The Duchess of Doggerel

On the week after his thirtieth birthday at the onset of the Great Recession in June of 2008, the day after his girlfriend of two years had dumped him, Bennington A. Rhodes IV lost his job at Citigroup.

On that Thursday at her condo in the early evening, Amy had lowered the axe, explaining that their relationship had “plateaued upon a plain.”

“So being with me,” Bennington had asked, “is, like, a long, boring stretch of Kansas Interstate?”

Amy, a slender, doe-eyed only child with a tiny mouth and incredibly meticulous handwriting, was going places, and Bennington had liked to imagine that he’d be tagging along.  He meekly stormed out of her building (an emphatic door shut, carpeted condo stomp) and headed downtown to drown his sorrows in a tsunami of single malts.  (After unwadding the $68 bar tab the next day, he came close to weeping when he saw the $32 tip).

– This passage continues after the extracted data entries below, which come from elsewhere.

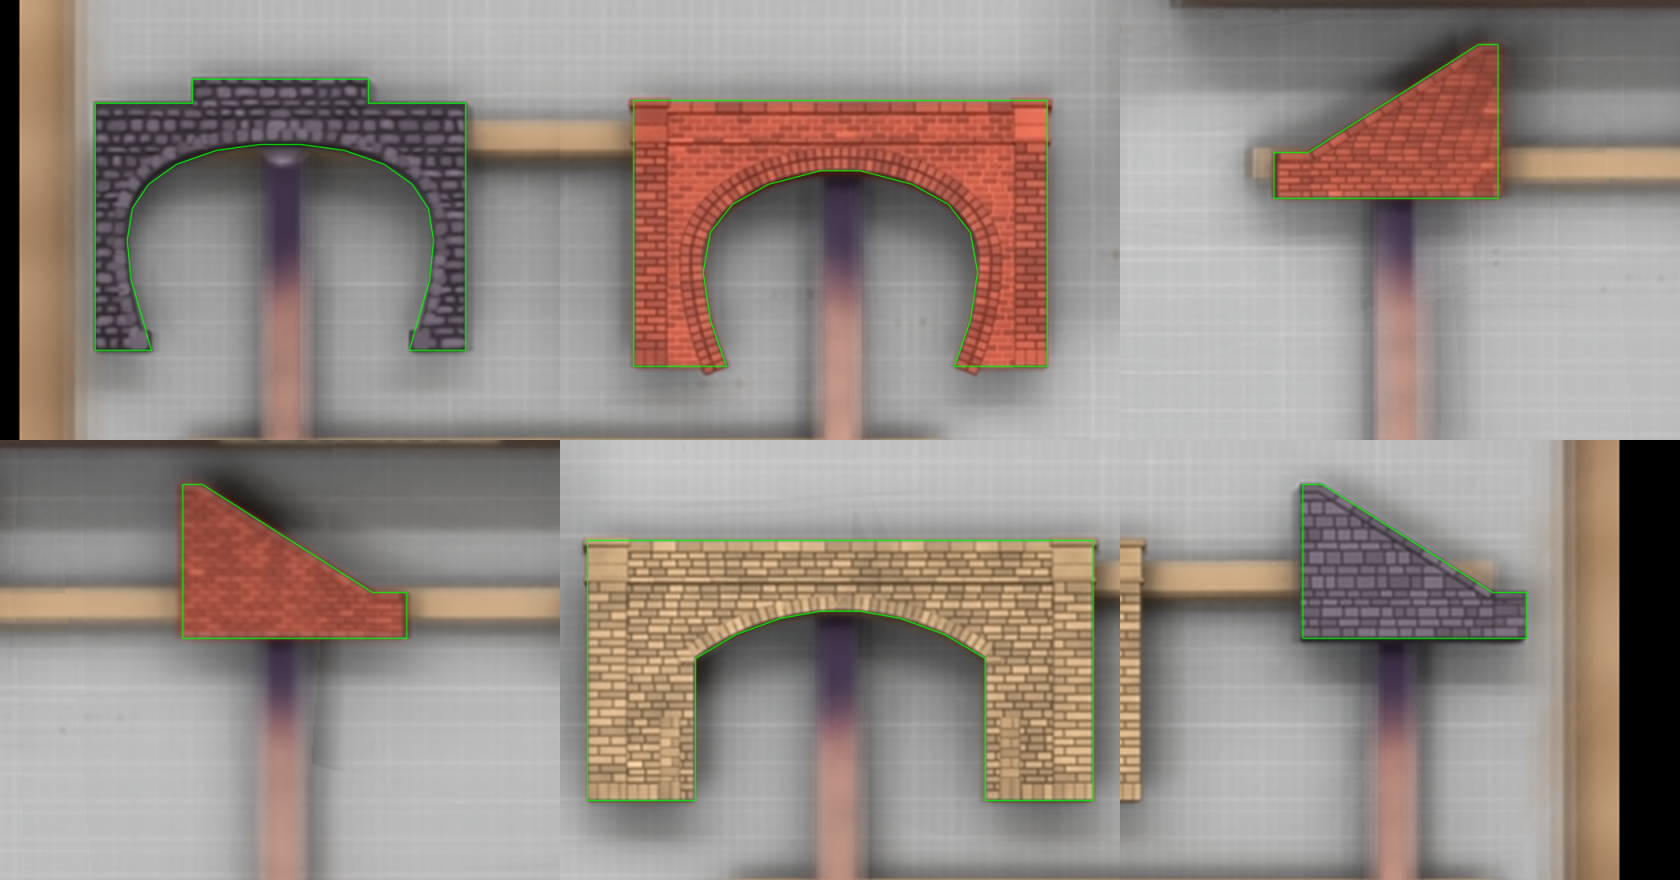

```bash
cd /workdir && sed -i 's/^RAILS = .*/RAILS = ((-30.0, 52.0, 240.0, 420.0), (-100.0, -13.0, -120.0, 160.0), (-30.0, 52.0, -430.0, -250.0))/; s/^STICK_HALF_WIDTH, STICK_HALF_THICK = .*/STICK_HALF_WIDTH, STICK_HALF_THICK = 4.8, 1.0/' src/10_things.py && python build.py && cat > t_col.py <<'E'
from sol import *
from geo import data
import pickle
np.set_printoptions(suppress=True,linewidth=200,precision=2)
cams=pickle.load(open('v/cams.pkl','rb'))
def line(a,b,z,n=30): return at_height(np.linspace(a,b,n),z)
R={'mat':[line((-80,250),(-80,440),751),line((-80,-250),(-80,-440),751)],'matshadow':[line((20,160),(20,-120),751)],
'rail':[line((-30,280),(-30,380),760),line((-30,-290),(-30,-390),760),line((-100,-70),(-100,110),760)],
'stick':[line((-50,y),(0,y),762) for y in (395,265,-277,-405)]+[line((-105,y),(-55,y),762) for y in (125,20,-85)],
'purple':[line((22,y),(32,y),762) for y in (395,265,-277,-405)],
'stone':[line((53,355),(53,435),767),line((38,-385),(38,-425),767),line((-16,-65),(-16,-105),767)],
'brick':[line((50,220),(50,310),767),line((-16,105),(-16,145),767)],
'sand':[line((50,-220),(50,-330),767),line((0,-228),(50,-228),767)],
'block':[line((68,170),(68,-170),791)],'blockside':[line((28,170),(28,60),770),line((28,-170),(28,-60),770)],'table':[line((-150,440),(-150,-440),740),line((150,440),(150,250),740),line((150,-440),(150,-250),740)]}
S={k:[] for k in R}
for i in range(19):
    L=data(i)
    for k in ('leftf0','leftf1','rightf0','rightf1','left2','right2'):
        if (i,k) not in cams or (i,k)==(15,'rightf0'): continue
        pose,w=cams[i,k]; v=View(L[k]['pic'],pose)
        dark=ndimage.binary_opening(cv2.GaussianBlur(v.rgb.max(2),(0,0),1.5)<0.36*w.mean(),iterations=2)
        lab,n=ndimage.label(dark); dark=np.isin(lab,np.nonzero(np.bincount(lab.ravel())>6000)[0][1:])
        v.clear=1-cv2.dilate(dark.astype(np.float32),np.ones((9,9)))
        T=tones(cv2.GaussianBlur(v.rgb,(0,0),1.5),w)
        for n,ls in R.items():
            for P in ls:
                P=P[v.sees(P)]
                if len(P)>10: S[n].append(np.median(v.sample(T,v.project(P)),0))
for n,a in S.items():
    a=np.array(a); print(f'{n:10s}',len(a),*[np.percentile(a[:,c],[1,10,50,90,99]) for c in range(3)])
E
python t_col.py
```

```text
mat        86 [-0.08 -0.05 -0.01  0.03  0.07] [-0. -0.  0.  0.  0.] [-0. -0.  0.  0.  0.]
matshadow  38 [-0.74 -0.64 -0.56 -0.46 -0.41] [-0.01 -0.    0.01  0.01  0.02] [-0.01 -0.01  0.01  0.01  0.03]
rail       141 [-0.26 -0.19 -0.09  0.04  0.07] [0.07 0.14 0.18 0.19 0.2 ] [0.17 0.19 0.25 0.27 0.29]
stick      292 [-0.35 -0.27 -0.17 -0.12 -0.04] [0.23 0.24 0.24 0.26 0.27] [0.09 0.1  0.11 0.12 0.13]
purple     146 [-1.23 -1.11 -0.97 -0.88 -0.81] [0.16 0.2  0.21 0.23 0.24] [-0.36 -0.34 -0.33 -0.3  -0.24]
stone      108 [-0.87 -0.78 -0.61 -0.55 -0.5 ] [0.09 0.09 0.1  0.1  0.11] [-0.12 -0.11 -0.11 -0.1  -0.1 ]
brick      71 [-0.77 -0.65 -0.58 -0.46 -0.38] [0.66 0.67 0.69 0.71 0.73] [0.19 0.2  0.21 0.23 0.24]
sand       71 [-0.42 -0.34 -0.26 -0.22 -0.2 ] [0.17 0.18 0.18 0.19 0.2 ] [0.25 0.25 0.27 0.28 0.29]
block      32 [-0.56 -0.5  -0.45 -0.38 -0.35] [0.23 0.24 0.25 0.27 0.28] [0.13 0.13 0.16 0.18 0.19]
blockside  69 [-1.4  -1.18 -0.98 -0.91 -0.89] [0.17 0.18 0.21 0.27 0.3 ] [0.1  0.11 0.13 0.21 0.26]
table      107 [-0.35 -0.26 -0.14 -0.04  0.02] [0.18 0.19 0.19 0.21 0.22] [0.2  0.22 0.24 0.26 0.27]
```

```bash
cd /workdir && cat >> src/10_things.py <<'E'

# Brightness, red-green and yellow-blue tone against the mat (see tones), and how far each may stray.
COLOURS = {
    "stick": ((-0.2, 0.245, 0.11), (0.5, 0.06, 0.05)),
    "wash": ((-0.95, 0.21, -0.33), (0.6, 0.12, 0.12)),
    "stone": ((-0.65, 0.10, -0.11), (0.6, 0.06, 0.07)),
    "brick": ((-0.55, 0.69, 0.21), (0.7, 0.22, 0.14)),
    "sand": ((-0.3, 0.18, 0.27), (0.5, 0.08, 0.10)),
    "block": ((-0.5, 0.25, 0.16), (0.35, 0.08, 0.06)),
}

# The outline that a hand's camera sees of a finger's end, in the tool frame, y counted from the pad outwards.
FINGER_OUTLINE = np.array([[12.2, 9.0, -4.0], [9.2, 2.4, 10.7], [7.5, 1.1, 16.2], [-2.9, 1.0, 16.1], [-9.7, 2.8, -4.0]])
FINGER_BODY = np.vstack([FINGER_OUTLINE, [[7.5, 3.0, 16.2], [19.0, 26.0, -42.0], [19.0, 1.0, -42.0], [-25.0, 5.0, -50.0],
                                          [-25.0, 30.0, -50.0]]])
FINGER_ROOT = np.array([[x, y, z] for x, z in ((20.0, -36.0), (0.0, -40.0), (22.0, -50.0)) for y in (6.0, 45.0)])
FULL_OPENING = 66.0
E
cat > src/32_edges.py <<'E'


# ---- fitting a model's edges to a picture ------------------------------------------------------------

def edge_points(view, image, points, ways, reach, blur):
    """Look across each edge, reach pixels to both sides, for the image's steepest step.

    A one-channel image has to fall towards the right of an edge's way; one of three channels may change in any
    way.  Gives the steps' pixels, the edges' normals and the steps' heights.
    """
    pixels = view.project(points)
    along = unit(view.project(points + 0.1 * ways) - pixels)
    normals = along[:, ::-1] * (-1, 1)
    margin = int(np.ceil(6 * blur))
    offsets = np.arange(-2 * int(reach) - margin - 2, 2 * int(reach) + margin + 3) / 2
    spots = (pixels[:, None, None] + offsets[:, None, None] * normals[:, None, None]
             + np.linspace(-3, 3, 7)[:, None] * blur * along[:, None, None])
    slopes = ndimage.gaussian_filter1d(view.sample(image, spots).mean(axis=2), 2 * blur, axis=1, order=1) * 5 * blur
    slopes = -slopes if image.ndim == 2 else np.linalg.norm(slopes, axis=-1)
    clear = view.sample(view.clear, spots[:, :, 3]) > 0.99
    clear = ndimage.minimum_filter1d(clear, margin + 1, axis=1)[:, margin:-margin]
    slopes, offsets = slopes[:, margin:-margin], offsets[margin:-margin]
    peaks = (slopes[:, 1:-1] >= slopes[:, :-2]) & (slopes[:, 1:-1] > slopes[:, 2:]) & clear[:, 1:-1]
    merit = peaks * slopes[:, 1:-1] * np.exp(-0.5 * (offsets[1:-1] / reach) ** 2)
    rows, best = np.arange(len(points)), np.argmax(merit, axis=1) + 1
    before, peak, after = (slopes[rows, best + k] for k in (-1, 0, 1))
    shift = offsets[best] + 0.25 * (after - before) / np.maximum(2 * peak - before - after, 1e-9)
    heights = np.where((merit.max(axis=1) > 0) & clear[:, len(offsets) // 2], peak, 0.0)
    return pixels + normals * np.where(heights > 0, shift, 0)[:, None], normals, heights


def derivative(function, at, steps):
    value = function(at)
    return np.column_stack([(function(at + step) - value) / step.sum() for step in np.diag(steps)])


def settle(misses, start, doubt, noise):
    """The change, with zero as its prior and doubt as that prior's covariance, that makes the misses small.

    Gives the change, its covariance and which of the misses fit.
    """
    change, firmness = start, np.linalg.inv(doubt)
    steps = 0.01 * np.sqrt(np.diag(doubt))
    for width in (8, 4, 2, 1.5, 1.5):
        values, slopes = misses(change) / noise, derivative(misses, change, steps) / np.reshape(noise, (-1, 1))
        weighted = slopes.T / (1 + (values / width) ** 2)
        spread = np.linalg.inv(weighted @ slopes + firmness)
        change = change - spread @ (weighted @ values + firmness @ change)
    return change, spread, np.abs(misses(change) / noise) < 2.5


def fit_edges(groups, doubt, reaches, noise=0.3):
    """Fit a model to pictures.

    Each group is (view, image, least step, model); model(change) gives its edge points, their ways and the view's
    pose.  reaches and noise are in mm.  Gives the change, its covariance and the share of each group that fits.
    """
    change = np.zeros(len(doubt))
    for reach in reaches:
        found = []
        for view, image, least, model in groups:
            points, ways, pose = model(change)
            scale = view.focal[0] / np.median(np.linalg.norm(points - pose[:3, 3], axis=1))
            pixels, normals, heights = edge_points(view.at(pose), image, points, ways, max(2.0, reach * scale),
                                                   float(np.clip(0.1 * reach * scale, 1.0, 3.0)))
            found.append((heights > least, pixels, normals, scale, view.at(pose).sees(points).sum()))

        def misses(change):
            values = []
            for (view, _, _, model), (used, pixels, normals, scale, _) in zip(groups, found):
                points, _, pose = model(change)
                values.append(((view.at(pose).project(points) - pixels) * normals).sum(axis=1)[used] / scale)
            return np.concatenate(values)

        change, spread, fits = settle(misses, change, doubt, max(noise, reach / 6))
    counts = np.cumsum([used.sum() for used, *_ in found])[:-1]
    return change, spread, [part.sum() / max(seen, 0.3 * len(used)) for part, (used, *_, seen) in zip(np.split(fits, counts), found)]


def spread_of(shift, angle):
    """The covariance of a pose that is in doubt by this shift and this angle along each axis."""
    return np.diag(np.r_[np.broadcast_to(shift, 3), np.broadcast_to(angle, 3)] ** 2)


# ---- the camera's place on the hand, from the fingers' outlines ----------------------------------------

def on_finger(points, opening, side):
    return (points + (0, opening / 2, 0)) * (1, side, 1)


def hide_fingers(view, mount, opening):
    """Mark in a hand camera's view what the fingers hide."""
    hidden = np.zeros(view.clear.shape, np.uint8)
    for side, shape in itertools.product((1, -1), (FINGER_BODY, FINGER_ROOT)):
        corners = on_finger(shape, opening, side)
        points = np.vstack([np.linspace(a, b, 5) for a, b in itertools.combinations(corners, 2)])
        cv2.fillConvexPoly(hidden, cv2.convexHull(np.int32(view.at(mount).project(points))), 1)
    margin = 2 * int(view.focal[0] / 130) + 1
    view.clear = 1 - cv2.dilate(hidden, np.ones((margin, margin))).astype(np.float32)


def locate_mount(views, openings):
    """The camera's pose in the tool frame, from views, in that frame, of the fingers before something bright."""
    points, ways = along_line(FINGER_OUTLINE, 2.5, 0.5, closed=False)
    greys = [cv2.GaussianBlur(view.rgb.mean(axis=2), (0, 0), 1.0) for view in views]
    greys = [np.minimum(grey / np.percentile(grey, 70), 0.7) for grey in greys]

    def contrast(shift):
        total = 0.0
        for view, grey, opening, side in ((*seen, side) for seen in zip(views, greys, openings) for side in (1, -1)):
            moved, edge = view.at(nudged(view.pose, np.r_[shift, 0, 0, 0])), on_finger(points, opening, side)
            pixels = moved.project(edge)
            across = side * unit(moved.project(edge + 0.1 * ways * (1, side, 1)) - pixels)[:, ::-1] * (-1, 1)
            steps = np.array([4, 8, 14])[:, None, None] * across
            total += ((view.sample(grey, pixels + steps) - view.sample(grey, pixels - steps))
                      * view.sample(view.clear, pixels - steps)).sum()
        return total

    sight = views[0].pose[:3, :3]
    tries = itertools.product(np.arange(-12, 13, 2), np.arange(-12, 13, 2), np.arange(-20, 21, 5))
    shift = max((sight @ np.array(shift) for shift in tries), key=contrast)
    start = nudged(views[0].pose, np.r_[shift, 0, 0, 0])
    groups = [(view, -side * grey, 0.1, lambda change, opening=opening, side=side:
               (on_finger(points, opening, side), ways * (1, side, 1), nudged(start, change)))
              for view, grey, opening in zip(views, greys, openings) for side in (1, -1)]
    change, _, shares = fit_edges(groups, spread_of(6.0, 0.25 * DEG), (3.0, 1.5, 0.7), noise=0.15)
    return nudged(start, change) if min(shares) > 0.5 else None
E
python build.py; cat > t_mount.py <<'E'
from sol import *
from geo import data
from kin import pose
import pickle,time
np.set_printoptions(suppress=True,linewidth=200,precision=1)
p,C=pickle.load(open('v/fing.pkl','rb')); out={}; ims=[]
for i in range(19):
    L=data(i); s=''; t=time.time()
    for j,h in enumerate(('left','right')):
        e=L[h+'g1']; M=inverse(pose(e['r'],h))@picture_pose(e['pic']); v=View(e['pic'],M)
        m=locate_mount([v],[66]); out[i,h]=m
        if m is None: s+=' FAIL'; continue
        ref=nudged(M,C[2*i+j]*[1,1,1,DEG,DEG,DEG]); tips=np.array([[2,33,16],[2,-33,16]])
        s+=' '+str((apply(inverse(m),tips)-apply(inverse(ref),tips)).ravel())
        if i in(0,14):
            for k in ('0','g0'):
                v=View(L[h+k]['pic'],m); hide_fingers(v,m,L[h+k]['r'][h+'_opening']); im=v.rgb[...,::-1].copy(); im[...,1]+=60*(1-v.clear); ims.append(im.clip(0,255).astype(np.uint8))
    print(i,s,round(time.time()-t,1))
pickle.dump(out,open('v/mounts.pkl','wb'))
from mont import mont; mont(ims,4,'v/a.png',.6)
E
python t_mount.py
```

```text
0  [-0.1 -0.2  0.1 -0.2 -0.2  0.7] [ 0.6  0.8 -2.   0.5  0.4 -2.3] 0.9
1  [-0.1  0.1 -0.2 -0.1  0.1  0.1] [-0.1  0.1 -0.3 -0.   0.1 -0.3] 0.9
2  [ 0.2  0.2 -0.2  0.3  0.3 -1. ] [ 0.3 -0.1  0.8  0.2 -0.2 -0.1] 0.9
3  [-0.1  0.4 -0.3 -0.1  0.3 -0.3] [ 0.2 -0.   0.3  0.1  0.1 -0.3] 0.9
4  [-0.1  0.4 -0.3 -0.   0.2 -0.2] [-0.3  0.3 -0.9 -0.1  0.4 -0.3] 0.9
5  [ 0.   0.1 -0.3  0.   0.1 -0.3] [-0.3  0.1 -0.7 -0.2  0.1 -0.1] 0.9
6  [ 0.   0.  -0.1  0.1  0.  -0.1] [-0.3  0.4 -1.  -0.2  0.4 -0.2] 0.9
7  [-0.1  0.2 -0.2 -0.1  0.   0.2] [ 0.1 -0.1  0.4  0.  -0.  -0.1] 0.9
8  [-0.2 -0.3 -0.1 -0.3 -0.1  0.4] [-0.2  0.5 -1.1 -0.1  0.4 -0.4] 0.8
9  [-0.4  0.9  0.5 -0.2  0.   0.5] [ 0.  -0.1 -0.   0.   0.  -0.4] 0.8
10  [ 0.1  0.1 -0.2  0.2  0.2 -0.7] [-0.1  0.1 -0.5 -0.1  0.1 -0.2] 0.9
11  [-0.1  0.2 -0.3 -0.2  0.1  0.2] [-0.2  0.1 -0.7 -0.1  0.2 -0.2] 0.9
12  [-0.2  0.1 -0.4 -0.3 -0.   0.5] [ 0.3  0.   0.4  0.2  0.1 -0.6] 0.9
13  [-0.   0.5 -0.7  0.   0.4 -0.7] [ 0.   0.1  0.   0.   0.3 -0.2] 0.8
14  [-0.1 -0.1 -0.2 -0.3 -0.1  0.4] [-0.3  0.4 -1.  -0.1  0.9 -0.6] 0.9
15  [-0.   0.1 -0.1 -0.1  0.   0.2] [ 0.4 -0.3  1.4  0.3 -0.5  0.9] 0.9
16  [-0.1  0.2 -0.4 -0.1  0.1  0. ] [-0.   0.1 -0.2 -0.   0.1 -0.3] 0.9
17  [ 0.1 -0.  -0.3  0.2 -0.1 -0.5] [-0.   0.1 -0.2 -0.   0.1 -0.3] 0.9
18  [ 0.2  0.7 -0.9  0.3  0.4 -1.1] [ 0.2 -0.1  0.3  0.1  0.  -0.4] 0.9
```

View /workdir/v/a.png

When Zaubi called him into his office at five the next afternoon, Bennington was still feeling terrible, suffering the worst hangover since Kappa Alpha.  As Zaubi’s soothing baritone – the voice of reason – clicked off the numbers, Bennington sat there across the desk dumb. It wasn’t as if getting laid off was such a shock – he was the most recent hire – but psychologically the timing couldn’t have been worse.  It seemed like a curse.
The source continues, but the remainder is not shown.